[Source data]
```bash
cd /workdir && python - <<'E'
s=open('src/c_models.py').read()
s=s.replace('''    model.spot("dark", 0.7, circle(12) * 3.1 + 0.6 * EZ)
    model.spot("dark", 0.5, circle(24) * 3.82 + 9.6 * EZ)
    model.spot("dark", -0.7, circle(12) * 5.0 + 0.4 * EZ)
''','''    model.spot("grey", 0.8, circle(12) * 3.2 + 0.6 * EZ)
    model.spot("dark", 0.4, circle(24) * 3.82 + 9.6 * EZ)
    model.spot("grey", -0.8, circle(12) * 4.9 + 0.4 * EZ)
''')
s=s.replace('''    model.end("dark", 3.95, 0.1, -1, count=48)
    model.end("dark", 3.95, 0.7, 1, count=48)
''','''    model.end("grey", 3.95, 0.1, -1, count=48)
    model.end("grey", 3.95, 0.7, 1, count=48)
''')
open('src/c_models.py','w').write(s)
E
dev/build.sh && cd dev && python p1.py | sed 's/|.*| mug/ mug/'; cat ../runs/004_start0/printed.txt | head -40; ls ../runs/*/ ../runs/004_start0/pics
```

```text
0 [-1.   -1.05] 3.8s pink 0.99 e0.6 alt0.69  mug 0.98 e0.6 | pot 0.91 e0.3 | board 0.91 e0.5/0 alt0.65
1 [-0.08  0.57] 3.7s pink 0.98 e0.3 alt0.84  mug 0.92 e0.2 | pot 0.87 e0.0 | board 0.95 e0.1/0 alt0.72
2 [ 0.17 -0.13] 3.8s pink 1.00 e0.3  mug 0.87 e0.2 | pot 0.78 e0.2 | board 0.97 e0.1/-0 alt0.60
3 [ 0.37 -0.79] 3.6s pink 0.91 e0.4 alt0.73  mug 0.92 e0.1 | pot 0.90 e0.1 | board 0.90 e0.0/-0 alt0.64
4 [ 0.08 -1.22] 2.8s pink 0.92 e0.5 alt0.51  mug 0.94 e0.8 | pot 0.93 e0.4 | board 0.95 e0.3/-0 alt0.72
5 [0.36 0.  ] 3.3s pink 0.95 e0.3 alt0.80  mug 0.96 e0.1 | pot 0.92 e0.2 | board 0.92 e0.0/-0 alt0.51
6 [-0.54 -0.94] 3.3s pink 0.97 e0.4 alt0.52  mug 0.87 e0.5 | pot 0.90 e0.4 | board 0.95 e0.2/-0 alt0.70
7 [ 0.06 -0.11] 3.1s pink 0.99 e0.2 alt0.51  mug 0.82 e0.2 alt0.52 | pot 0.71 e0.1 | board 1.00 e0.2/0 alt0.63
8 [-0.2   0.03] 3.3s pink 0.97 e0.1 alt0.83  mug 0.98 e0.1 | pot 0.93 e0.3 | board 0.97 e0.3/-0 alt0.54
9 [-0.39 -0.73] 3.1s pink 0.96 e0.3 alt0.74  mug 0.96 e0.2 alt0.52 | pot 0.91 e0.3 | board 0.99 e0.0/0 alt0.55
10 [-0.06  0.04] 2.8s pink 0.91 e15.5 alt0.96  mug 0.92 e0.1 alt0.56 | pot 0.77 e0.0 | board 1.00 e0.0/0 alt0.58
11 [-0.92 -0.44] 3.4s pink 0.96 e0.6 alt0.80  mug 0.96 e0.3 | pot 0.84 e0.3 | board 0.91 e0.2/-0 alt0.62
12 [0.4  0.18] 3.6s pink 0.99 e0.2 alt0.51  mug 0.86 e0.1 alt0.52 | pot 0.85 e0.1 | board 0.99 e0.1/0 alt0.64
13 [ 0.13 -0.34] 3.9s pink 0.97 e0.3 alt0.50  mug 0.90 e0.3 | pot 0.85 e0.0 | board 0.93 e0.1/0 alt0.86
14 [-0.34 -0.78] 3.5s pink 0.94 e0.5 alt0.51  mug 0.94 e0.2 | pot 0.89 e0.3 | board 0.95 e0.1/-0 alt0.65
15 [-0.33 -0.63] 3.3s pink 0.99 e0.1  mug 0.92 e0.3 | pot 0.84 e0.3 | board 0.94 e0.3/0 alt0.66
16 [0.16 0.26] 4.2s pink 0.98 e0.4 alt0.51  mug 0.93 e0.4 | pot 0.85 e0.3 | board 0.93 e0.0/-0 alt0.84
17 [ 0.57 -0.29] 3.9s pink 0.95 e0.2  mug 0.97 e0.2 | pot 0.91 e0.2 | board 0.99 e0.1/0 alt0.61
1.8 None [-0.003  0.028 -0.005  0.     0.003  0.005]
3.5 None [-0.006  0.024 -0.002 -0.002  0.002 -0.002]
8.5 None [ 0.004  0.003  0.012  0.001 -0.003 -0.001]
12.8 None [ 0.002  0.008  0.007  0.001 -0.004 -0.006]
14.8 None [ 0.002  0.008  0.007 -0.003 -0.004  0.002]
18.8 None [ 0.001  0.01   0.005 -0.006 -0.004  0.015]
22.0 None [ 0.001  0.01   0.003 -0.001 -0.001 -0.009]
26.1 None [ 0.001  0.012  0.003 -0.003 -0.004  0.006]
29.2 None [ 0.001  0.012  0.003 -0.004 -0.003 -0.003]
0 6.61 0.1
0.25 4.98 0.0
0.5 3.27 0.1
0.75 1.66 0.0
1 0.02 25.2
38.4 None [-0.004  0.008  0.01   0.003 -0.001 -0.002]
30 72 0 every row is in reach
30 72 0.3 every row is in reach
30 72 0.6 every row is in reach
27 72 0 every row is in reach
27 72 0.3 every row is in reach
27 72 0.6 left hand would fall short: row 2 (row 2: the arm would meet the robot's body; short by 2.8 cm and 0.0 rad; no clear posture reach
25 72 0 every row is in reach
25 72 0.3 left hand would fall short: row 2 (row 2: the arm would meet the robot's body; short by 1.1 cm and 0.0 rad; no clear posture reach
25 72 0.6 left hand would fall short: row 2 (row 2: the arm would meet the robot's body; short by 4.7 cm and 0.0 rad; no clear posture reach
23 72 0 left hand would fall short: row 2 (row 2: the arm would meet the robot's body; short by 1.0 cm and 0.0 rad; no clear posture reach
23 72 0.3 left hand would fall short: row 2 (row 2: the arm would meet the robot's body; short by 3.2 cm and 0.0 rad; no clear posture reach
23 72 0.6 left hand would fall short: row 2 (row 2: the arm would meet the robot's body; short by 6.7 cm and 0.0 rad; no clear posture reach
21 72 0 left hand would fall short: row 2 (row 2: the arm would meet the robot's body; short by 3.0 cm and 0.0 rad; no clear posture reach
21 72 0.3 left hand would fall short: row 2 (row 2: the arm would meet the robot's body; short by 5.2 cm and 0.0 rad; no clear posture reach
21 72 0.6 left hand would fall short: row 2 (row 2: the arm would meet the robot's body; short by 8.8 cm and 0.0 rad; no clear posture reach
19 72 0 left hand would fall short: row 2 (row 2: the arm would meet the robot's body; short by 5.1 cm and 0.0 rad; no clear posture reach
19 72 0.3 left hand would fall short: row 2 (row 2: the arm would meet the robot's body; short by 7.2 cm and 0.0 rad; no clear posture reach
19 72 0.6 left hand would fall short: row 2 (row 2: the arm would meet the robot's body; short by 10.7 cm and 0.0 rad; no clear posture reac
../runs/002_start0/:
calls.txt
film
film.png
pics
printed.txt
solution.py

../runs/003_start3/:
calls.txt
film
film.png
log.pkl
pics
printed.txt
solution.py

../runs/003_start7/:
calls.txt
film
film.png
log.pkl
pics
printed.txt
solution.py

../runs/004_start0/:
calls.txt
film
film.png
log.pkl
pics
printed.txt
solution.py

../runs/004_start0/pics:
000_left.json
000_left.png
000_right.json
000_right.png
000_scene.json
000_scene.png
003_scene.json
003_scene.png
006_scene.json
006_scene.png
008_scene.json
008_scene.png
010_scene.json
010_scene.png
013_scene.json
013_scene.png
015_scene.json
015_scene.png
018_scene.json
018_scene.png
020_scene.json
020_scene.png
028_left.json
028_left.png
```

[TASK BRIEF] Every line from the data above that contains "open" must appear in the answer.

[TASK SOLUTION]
s=open('src/c_models.py').read()
open('src/c_models.py','w').write(s)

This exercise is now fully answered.